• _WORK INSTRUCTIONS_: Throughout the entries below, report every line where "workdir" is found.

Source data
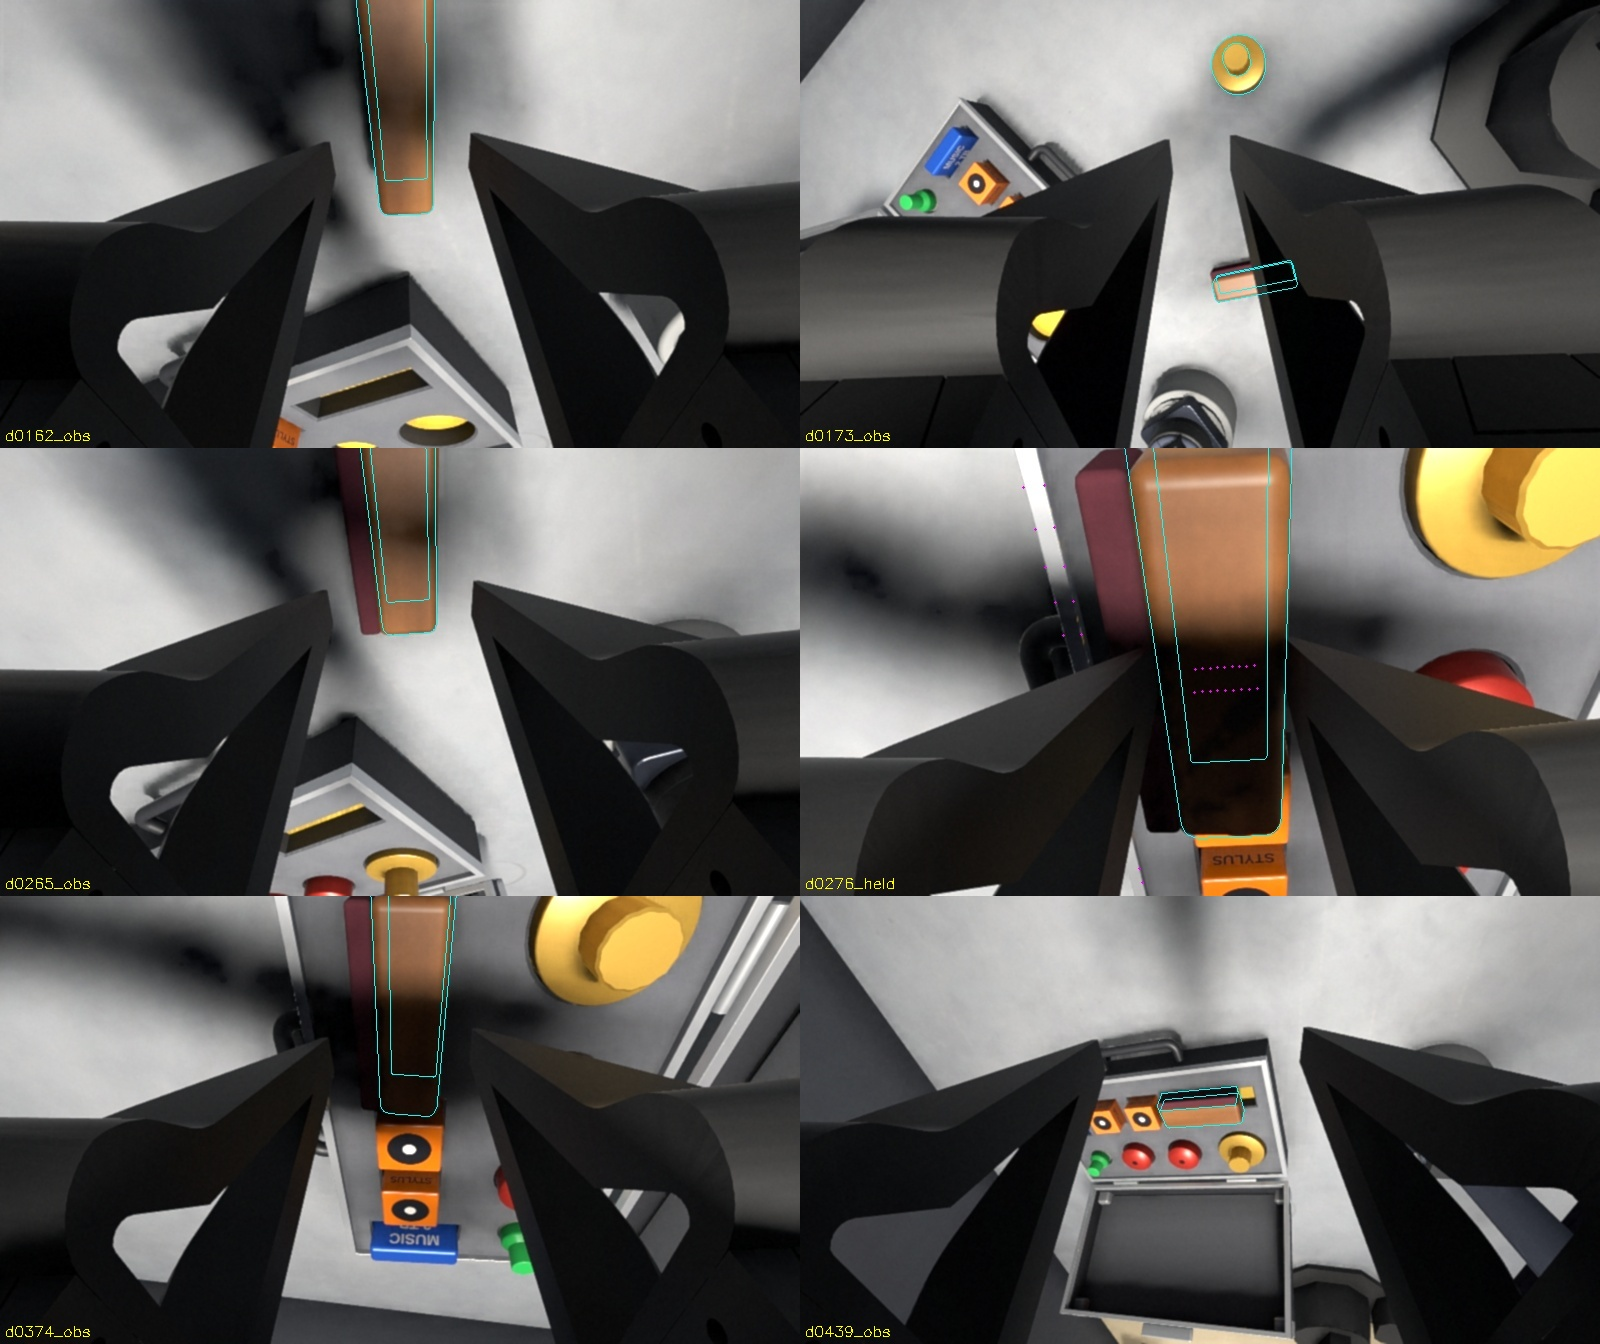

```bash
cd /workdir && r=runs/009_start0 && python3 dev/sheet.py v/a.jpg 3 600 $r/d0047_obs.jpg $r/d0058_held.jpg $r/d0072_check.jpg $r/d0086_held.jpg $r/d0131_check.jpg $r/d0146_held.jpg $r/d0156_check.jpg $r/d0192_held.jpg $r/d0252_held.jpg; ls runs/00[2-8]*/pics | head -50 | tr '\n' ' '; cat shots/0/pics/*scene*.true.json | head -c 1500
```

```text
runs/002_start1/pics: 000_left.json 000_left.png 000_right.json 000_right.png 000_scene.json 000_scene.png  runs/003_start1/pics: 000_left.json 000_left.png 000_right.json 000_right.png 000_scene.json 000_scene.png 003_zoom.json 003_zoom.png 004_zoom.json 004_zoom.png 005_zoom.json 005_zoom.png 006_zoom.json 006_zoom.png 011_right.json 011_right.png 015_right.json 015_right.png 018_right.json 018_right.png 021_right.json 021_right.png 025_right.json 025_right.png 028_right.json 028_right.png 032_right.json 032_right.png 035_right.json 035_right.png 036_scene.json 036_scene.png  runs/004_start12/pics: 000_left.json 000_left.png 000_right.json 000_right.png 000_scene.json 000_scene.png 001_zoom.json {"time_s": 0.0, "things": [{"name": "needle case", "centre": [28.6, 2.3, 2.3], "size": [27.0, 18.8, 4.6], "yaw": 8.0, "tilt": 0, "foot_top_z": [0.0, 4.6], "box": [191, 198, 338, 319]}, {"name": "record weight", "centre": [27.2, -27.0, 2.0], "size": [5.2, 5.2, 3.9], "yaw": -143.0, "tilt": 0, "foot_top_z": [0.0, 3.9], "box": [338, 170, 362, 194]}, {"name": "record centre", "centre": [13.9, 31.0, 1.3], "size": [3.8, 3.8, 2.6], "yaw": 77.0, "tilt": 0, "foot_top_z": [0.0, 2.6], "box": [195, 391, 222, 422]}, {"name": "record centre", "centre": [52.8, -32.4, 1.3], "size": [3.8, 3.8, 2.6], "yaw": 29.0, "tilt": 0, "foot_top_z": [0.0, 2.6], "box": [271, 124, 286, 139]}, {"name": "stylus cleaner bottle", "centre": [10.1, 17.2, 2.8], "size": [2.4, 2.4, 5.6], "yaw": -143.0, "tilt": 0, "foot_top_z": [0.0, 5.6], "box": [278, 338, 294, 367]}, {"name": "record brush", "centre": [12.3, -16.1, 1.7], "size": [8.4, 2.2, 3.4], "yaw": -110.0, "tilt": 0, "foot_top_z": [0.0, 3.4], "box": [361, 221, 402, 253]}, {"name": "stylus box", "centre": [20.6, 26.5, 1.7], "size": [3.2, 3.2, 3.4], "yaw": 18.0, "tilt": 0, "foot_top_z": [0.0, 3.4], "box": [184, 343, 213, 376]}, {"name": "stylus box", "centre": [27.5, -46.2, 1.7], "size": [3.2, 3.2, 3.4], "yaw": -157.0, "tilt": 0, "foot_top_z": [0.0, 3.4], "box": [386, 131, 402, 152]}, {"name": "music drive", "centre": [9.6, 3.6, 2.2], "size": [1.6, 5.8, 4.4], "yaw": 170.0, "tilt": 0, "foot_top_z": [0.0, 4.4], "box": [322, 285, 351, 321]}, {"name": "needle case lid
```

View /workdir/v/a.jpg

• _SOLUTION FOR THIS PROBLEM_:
cd /workdir && r=runs/009_start0 && python3 dev/sheet.py v/a.jpg 3 600 $r/d0047_obs.jpg $r/d0058_held.jpg $r/d0072_check.jpg $r/d0086_held.jpg $r/d0131_check.jpg $r/d0146_held.jpg $r/d0156_check.jpg $r/d0192_held.jpg $r/d0252_held.jpg; ls runs/00[2-8]*/pics | head -50 | tr '\n' ' '; cat shots/0/pics/*scene*.true.json | head -c 1500
View /workdir/v/a.jpg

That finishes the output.